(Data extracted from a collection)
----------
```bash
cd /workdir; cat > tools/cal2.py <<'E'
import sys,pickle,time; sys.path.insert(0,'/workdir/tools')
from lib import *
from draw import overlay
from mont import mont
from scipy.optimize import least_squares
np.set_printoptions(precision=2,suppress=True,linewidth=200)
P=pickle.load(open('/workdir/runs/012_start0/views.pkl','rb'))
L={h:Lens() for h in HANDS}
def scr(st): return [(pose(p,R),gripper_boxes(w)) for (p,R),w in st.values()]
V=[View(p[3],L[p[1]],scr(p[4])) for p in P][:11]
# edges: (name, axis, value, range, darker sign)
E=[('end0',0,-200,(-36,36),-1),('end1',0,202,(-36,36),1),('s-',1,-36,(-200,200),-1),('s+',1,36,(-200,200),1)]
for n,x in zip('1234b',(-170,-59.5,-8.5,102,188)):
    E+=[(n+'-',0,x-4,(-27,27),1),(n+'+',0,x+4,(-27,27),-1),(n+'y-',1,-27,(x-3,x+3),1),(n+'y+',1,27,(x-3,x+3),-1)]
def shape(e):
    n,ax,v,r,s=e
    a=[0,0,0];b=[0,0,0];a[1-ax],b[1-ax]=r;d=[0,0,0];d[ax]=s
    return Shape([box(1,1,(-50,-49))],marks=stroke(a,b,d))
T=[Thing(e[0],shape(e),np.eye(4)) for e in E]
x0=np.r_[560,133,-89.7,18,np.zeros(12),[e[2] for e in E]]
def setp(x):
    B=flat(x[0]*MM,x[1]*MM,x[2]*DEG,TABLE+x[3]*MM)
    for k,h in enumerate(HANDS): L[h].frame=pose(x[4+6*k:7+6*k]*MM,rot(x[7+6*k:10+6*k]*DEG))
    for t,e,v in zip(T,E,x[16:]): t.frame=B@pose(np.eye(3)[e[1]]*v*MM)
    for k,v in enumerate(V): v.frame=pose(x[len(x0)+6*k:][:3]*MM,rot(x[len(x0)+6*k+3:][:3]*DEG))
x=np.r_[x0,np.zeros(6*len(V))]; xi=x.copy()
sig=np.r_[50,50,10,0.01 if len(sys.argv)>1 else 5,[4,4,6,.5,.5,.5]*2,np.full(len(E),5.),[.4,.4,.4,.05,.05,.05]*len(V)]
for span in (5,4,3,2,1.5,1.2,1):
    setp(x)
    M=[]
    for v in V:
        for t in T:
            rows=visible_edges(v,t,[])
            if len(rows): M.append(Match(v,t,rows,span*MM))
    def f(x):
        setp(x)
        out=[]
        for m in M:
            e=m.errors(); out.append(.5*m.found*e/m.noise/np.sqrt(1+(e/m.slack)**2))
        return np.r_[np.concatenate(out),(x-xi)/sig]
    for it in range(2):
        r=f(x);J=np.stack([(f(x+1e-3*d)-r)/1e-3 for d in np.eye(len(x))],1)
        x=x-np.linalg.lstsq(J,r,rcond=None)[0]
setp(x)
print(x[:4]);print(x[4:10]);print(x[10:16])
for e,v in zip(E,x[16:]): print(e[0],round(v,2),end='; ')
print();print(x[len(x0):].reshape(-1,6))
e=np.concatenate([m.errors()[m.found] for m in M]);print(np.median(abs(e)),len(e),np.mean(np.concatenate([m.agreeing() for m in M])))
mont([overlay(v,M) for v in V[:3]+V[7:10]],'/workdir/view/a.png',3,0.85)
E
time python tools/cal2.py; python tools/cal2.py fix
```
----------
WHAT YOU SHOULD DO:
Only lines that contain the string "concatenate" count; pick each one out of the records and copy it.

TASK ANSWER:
        return np.r_[np.concatenate(out),(x-xi)/sig]
e=np.concatenate([m.errors()[m.found] for m in M]);print(np.median(abs(e)),len(e),np.mean(np.concatenate([m.agreeing() for m in M])))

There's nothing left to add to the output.